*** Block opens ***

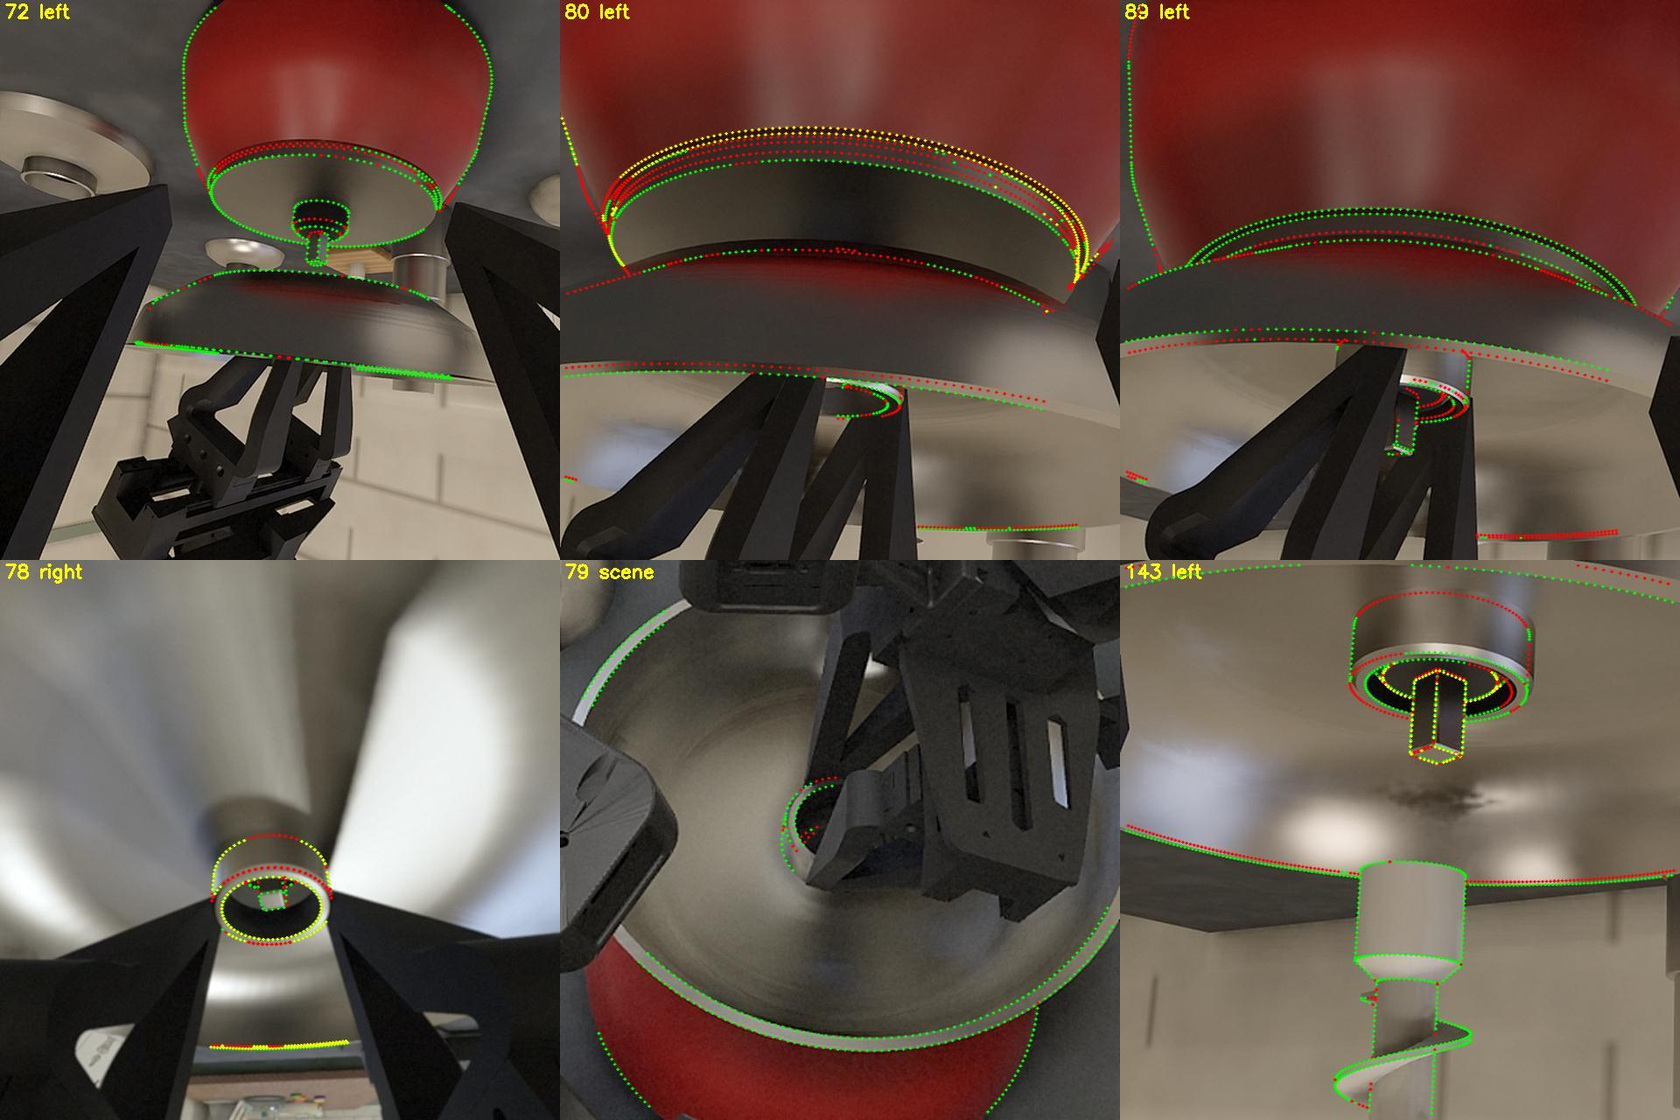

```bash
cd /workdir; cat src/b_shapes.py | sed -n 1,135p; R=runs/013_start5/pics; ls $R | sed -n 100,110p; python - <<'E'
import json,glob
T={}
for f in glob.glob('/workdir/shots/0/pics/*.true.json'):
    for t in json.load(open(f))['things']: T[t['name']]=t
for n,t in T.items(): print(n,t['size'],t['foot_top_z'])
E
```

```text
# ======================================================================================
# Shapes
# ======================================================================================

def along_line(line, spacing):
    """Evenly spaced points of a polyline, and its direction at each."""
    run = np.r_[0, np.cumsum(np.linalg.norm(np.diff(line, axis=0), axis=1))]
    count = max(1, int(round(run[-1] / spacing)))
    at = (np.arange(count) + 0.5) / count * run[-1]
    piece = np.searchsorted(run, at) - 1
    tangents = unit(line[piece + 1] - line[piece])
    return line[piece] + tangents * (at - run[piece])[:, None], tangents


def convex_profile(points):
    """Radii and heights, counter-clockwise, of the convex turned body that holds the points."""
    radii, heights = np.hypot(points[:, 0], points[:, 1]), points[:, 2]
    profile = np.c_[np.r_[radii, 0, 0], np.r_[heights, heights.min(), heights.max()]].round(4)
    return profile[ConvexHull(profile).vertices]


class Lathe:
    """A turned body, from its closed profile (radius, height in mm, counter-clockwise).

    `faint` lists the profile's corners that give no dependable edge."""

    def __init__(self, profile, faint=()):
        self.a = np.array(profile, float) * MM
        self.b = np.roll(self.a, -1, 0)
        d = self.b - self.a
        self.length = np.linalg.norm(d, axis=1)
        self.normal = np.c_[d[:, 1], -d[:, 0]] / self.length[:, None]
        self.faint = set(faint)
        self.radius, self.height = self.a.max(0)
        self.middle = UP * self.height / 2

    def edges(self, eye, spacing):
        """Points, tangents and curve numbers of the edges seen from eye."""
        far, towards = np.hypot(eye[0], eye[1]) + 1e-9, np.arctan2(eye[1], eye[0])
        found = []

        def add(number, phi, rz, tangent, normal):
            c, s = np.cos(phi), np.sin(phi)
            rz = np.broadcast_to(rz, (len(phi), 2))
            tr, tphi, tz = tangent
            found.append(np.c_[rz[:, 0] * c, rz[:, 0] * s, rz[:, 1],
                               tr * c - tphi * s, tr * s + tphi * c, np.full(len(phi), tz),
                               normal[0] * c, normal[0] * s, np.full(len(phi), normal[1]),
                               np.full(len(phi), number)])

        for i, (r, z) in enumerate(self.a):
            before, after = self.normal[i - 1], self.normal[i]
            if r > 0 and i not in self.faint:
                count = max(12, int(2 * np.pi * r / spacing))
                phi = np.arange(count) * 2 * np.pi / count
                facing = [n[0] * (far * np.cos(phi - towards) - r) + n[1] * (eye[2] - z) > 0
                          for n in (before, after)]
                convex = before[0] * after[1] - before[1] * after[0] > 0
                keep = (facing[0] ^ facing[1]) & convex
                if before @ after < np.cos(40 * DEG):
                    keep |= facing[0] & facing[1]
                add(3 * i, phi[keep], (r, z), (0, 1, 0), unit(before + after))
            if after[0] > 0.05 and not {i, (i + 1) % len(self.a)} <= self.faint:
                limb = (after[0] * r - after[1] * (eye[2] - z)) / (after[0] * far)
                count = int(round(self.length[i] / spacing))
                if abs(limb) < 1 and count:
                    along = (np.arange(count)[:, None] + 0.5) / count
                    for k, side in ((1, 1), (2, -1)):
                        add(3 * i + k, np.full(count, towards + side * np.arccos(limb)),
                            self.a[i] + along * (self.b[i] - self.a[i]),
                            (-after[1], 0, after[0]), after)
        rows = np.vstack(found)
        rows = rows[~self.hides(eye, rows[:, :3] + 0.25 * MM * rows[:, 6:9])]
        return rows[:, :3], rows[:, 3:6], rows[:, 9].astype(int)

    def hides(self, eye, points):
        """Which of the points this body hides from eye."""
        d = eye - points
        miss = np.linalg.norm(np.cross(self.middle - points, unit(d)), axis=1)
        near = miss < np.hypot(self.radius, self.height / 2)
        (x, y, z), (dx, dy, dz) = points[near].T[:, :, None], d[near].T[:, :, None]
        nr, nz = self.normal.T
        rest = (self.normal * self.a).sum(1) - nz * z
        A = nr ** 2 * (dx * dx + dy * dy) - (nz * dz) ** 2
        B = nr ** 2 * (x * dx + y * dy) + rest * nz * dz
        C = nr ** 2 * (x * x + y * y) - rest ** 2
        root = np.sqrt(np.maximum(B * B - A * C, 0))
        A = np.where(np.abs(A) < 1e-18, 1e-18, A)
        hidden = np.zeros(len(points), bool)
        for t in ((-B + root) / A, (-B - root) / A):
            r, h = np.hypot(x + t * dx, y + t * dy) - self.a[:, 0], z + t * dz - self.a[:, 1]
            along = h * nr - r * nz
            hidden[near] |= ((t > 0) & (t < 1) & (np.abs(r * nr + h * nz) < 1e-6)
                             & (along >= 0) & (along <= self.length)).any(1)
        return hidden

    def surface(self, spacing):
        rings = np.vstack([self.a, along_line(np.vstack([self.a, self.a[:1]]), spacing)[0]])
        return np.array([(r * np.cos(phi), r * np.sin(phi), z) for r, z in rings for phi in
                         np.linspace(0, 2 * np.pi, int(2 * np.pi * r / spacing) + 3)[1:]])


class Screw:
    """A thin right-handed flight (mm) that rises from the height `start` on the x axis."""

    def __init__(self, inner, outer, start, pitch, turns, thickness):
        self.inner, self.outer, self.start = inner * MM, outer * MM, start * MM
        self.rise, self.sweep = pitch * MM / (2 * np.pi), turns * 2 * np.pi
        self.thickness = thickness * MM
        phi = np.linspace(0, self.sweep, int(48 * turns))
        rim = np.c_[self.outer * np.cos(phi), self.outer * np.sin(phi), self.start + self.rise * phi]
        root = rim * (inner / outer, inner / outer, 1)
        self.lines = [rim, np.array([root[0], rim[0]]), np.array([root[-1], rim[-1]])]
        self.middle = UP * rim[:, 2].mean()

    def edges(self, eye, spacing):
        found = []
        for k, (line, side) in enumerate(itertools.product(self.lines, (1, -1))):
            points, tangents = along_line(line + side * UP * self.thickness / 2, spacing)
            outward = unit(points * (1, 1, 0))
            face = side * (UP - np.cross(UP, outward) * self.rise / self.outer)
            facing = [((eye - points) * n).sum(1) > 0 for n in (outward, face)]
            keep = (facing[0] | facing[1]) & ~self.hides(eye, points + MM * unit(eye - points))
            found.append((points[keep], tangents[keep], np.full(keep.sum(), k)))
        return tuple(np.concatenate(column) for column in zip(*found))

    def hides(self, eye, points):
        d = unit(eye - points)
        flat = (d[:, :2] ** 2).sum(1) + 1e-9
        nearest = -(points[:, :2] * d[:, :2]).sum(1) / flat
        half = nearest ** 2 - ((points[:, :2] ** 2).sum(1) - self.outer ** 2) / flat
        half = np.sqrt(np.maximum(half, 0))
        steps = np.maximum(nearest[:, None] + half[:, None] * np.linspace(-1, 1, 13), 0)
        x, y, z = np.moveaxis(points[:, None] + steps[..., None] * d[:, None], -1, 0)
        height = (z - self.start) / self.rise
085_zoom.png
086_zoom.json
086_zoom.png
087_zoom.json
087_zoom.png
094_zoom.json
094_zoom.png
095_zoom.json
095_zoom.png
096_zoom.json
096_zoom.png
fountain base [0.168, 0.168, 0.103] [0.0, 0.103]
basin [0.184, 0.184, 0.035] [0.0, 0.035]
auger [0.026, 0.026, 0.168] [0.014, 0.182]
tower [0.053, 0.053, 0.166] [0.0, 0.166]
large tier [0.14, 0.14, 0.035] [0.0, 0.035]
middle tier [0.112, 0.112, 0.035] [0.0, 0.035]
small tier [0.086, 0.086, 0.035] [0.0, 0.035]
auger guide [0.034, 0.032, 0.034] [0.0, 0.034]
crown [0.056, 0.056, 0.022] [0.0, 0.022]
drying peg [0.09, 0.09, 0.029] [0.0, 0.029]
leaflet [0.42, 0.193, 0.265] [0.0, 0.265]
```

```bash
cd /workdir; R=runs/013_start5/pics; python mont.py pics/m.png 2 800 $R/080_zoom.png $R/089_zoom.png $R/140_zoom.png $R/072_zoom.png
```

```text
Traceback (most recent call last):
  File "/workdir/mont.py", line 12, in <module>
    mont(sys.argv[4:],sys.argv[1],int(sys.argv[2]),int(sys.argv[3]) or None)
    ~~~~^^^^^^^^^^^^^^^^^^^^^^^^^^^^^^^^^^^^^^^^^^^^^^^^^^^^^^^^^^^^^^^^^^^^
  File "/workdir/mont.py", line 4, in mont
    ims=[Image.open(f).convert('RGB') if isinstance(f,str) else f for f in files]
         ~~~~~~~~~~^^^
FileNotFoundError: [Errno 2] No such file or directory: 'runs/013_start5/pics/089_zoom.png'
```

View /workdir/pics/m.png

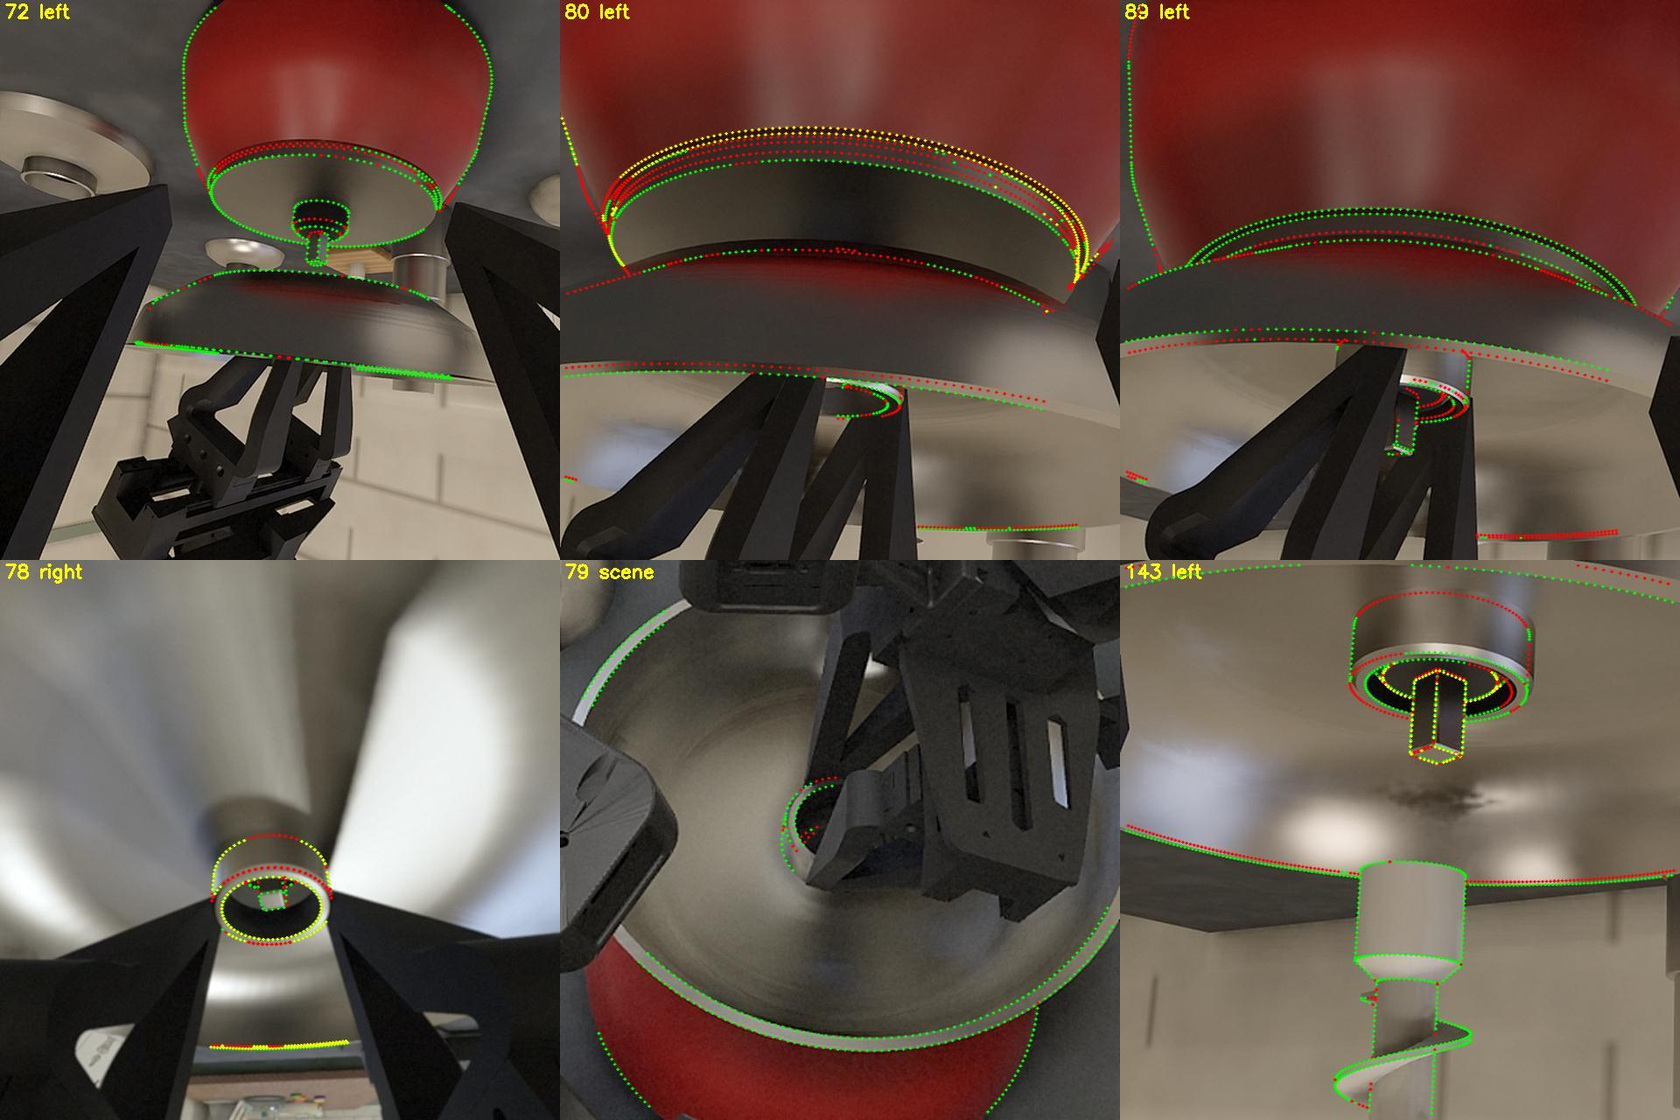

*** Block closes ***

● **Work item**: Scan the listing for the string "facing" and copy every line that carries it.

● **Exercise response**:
                facing = [n[0] * (far * np.cos(phi - towards) - r) + n[1] * (eye[2] - z) > 0
                keep = (facing[0] ^ facing[1]) & convex
                    keep |= facing[0] & facing[1]
            facing = [((eye - points) * n).sum(1) > 0 for n in (outward, face)]
            keep = (facing[0] | facing[1]) & ~self.hides(eye, points + MM * unit(eye - points))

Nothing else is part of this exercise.